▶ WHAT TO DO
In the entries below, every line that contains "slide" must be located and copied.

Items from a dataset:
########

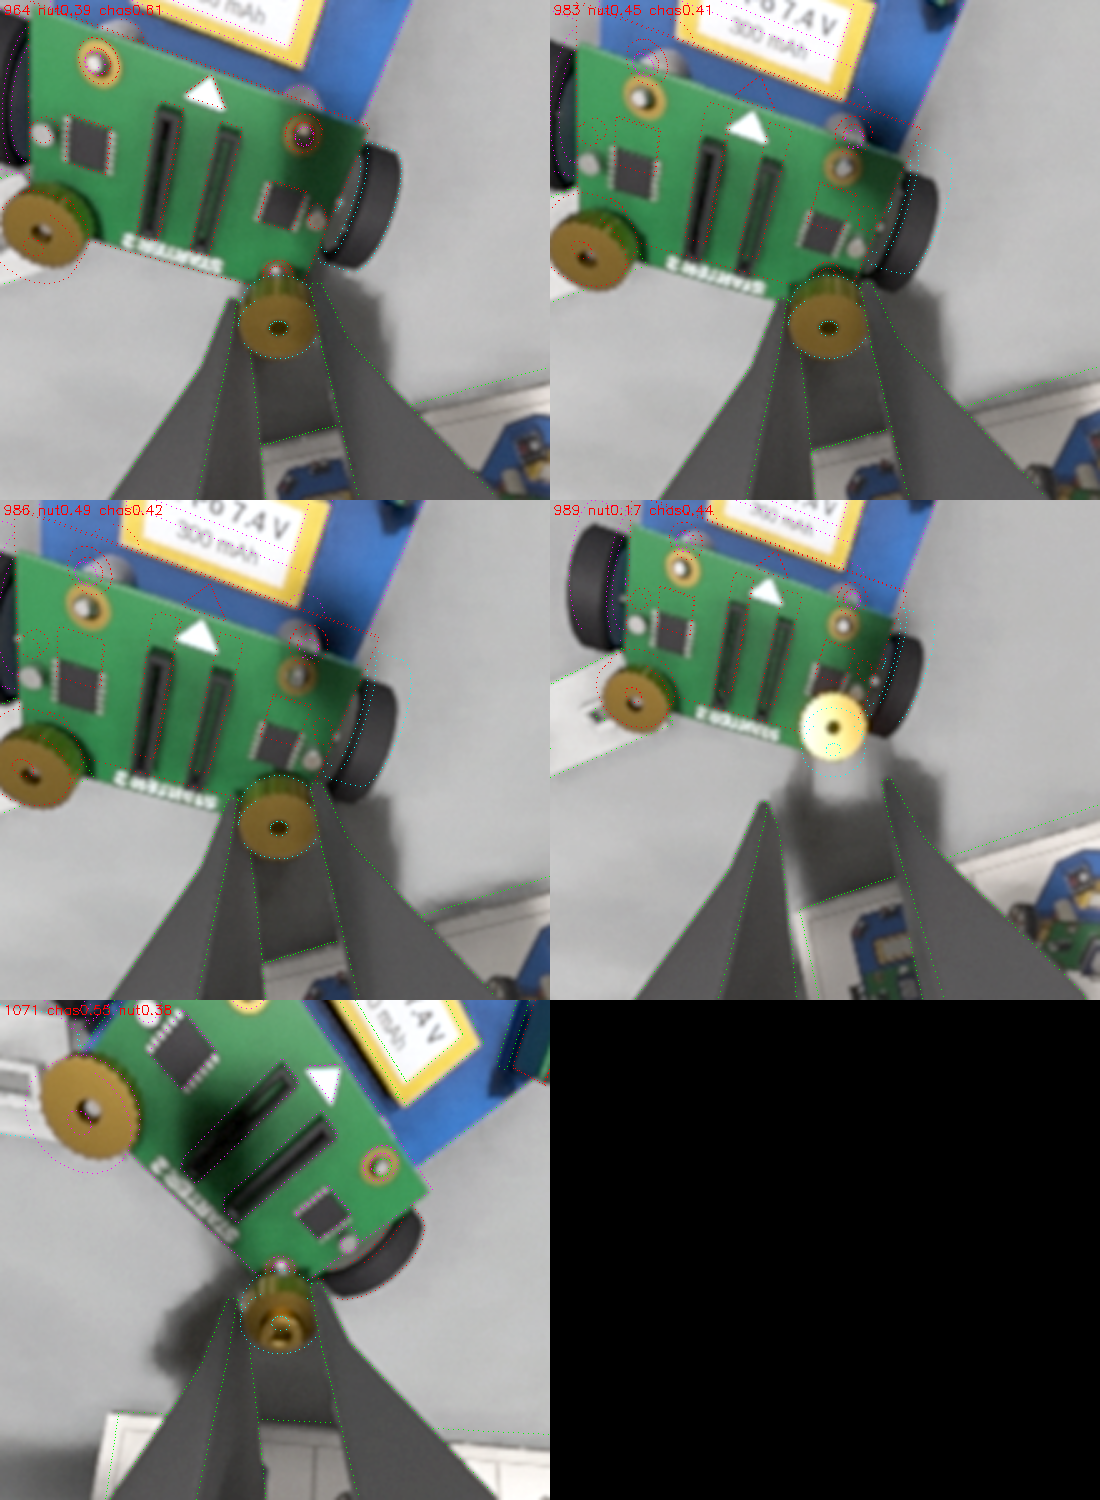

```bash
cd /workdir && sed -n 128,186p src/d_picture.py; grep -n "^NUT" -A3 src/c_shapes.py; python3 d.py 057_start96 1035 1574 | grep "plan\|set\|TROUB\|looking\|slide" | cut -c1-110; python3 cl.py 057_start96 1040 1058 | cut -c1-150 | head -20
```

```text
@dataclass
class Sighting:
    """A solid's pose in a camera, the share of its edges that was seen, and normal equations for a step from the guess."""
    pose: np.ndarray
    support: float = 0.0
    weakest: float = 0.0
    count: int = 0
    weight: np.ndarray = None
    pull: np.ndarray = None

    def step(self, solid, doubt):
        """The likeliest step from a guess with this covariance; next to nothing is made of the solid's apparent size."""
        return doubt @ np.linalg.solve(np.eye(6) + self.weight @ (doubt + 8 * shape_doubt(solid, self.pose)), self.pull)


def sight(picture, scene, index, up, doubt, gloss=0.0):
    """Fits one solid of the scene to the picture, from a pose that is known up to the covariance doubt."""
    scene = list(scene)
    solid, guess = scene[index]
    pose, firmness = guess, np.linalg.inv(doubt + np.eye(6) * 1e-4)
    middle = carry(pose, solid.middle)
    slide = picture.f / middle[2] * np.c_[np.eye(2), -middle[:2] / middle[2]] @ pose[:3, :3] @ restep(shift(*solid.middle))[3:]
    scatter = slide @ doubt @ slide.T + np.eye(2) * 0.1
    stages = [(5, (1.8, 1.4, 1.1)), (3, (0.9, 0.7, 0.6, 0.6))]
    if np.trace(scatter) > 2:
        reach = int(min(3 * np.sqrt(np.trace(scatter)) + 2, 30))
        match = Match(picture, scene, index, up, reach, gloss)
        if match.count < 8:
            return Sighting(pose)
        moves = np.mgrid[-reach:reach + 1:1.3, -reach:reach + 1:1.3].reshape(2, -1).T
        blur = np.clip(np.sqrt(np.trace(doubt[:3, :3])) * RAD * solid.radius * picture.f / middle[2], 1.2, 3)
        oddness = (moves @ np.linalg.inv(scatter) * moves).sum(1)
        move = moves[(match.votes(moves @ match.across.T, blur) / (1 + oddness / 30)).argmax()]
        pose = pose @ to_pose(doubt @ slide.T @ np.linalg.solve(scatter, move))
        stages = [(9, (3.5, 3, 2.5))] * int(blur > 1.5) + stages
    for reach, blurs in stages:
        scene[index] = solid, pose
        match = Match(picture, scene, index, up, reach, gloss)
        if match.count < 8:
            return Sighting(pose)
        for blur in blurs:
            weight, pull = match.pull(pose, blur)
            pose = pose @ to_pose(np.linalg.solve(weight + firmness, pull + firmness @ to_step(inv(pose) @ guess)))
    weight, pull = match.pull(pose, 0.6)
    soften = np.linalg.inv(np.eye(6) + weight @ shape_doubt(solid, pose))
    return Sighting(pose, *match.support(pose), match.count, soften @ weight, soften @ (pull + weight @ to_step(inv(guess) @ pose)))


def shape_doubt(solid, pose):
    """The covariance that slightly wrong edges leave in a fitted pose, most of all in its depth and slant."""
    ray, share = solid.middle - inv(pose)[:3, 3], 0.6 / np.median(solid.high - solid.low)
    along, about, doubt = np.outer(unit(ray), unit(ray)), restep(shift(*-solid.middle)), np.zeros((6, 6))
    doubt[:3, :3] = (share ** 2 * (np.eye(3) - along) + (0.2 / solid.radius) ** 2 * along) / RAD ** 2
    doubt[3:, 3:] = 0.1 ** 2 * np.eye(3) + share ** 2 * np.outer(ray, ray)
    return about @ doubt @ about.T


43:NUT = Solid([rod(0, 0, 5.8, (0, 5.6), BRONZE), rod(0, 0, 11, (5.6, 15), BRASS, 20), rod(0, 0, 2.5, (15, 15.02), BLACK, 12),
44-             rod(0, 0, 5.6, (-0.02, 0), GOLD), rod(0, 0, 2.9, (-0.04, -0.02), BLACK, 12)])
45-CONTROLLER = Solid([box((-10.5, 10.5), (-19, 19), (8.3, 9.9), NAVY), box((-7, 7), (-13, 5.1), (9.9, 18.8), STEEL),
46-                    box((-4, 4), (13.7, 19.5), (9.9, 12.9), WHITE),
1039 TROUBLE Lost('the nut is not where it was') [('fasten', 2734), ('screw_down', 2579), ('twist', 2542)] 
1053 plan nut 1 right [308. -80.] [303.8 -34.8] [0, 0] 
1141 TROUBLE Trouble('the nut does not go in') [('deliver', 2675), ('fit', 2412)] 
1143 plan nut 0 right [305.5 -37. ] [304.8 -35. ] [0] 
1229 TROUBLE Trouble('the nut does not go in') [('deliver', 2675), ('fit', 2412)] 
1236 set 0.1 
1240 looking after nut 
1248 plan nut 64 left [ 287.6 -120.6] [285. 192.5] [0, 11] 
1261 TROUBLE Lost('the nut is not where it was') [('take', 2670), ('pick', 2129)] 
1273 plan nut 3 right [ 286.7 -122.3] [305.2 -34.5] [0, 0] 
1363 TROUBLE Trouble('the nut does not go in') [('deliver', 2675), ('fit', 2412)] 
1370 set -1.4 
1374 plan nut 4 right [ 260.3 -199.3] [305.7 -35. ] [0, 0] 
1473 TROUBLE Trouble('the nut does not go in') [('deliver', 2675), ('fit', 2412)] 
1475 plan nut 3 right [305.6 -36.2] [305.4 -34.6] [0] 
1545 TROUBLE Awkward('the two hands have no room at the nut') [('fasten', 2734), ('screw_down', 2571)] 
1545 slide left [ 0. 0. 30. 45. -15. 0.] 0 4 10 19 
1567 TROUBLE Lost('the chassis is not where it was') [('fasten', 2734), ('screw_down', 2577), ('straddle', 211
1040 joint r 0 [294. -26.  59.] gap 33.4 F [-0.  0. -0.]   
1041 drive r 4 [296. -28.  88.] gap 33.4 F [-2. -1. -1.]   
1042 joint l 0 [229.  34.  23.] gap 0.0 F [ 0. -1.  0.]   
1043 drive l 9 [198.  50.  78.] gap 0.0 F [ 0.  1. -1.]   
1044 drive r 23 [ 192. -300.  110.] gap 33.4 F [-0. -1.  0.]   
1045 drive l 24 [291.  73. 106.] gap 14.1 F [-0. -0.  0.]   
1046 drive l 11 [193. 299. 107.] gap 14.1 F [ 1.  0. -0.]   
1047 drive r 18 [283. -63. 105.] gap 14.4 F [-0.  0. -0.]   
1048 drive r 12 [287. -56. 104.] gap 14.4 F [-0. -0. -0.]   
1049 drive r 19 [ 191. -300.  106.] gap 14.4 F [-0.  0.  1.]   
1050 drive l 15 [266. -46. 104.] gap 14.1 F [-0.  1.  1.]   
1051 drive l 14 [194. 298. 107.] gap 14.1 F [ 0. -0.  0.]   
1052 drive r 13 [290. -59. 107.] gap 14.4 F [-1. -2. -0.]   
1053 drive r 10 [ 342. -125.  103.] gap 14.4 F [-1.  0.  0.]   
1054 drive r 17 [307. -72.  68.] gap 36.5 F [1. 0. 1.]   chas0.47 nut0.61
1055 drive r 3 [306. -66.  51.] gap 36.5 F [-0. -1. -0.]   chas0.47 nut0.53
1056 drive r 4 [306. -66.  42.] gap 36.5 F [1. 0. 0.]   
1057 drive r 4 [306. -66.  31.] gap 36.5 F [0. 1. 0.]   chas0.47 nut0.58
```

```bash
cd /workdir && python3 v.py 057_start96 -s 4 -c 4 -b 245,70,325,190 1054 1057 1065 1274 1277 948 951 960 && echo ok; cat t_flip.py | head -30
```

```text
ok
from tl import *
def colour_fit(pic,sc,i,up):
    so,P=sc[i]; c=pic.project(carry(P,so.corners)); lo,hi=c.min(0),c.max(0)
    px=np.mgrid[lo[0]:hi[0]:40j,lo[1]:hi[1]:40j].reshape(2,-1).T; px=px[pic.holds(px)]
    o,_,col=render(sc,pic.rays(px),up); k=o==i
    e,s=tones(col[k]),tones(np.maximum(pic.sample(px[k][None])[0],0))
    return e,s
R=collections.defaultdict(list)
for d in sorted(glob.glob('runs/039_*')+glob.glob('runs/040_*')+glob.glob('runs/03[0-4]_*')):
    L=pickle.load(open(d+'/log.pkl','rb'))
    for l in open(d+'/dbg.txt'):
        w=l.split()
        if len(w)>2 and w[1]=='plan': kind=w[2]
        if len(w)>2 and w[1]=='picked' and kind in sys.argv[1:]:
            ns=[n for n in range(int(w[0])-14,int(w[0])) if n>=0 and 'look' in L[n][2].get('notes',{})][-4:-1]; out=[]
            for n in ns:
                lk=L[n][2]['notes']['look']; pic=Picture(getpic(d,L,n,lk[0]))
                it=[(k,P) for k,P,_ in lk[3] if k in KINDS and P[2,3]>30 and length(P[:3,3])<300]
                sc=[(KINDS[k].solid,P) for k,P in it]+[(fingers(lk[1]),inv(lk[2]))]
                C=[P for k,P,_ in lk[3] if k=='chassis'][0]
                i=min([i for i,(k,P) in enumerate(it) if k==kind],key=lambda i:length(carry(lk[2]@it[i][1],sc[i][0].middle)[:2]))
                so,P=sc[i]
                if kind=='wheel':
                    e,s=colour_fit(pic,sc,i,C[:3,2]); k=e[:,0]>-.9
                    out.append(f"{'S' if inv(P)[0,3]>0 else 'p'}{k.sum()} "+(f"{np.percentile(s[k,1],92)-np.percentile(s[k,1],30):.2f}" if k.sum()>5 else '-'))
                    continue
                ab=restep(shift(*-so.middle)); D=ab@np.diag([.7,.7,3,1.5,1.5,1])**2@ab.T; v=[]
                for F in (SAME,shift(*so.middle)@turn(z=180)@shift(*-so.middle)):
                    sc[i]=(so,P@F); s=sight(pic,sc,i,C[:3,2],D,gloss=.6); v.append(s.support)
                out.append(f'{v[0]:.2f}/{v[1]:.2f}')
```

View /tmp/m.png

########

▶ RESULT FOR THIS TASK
cd /workdir && sed -n 128,186p src/d_picture.py; grep -n "^NUT" -A3 src/c_shapes.py; python3 d.py 057_start96 1035 1574 | grep "plan\|set\|TROUB\|looking\|slide" | cut -c1-110; python3 cl.py 057_start96 1040 1058 | cut -c1-150 | head -20
    slide = picture.f / middle[2] * np.c_[np.eye(2), -middle[:2] / middle[2]] @ pose[:3, :3] @ restep(shift(*solid.middle))[3:]
    scatter = slide @ doubt @ slide.T + np.eye(2) * 0.1
        pose = pose @ to_pose(doubt @ slide.T @ np.linalg.solve(scatter, move))
1545 slide left [ 0. 0. 30. 45. -15. 0.] 0 4 10 19 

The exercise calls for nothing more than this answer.